FROM THE ARCHIVES:The statue of Daniel O'Connell in Dublin's O'Connell Street was surrounded by controversies. Having chosen Dublin-born sculptor John Henry Foley in 1865, there was further controversy in 1876 over whether the statue should have a cloak, as Foley, who had died in the interim, had depicted – JOE JOYCE
EVERY PERSON of taste in Ireland will hear with regret that the O’Connell Monument Committee have decided to hand the Liberator down to posterity as a muffled old man. We have little doubt also that the well-meaning persons who were made instrumental in perpetuating the blunder will in time come to rue their share in it. For the moment they exult in their triumph; but unless their artistic sense is as blunt as their perception of argument, their enthusiasm can scarcely survive the inauguration day of the monument.
It will be gathered from our report of the proceedings that the undraped figure attracted the support of nearly every member of the Committee whose decision on a question of taste was entitled to respect. The line of argument selected by the favourers of the cloak was alone sufficient to prove their incapacity not only as art judges but as judges of anything. What, for instance, could be more logically perverse than the contention that the wishes of the O’Connell family were disentitled to consideration because they “deserted” their illustrious relative, while a certain member of the Committee “stuck” with him?

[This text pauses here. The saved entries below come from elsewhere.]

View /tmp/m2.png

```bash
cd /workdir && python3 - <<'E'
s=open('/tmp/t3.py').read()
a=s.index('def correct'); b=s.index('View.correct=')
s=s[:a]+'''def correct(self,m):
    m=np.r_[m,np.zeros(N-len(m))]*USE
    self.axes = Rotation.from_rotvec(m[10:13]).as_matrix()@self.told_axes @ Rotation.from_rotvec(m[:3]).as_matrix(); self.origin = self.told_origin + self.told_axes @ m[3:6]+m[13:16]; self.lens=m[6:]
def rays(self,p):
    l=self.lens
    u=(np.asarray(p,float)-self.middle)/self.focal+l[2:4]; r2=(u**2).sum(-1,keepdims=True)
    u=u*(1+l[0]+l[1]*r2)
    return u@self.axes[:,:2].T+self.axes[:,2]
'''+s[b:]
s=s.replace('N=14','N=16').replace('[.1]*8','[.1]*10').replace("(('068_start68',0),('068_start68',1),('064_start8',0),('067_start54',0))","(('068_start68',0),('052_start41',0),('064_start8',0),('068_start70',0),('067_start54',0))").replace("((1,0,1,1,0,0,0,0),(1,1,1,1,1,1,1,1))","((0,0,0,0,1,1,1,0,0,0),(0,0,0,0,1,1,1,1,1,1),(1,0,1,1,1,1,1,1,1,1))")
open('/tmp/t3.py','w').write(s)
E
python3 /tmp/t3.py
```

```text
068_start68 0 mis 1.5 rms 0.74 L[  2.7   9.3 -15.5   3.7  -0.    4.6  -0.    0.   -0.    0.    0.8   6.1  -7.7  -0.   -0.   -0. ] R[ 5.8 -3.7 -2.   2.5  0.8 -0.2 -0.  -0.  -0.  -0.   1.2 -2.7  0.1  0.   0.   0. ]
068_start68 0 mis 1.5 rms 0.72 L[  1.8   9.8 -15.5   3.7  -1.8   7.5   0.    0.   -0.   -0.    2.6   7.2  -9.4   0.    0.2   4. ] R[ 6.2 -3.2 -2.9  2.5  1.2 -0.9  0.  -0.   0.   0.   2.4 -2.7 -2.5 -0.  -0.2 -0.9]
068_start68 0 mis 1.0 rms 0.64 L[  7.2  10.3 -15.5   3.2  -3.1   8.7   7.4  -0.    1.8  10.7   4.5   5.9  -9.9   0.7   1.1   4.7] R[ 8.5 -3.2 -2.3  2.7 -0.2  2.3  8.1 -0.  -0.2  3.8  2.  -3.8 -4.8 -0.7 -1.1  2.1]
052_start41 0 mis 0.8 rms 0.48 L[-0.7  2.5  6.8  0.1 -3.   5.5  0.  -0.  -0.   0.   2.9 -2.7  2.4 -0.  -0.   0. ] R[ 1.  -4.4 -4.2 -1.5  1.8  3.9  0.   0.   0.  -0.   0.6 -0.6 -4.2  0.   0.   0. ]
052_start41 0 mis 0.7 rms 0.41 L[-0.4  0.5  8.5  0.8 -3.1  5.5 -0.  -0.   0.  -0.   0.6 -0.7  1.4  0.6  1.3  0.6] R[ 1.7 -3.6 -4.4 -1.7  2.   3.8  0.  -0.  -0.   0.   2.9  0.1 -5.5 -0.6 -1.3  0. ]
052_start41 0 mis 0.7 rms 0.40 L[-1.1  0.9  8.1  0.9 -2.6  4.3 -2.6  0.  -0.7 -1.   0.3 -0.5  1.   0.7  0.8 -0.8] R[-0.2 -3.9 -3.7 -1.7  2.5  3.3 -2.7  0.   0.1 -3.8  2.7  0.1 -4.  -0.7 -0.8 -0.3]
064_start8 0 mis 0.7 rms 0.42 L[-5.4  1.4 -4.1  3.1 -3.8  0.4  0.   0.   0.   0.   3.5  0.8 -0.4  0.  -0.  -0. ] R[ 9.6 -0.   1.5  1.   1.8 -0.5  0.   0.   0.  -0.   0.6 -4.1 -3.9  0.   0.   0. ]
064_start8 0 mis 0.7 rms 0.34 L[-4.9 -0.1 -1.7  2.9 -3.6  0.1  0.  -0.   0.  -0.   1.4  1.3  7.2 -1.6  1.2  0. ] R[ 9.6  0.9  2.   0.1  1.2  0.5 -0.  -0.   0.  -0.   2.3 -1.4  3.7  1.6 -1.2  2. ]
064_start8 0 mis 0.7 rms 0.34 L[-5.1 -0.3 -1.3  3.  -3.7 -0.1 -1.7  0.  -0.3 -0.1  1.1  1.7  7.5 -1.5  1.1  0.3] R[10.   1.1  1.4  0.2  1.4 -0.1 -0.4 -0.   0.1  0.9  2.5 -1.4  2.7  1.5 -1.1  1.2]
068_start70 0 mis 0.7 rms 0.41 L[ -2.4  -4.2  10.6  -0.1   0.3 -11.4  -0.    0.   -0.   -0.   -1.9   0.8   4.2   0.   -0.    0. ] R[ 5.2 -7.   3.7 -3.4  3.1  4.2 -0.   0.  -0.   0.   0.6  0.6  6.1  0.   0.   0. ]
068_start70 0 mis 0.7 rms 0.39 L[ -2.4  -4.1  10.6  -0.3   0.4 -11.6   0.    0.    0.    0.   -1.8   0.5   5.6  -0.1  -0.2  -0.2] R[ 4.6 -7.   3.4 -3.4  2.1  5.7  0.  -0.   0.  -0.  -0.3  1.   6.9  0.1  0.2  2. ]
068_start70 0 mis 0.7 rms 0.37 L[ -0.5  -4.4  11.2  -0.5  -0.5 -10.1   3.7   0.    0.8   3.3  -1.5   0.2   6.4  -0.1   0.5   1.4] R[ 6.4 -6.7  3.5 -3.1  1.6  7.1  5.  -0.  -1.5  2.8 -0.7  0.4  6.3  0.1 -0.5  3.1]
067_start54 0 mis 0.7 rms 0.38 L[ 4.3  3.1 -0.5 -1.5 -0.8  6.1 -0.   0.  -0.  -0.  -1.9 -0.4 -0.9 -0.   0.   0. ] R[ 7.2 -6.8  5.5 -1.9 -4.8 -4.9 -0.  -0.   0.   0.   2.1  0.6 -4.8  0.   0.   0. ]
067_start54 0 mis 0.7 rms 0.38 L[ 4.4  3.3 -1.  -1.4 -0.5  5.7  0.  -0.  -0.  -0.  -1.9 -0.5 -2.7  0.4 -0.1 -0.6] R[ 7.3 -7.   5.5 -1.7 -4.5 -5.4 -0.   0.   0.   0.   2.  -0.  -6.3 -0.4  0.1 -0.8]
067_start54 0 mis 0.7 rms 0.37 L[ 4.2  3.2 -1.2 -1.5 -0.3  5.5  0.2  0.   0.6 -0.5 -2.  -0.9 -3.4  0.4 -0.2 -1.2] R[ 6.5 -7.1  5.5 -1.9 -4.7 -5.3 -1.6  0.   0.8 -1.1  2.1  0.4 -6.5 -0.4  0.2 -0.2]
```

We have seldom heard of a more pitiable piece of inconsistency than that committed by the same speaker, when, after scoffing at the idea that Foley could produce a monstrosity, he ridiculed the thought of representing O’Connell “in a cut-off coat and short pantaloons” – the design thus irrelevantly referred to being not only the production of the same great artist but the embodiment of his very latest reflections on the subject of the monument.
Of a piece with this precious style of reasoning was another orator’s triumphant allusion to the fact that the Liberator was cheered through Dublin on one occasion when he happened to wear a mantle, probably for the purpose of preventing himself from catching cold. All the historical information vouchsafed to the public with regard to the previous labours of the Committee was irrelevant to the question in hand, which simply was to decide whether a slight or a massive figure of bronze would look better forty feet from the ground in a position where it could be seen from all sides. Those who denied that Foley changed his opinion before his death did not attempt to explain why he modelled a third figure at the cost of much trouble and much time which he could ill-spare from his other labours.[...] If it is any consolation to men who have failed to know that they have done their duty, the twenty -three members of the Committee who voted yesterday on the side of taste and common sense are fully entitled to that solace.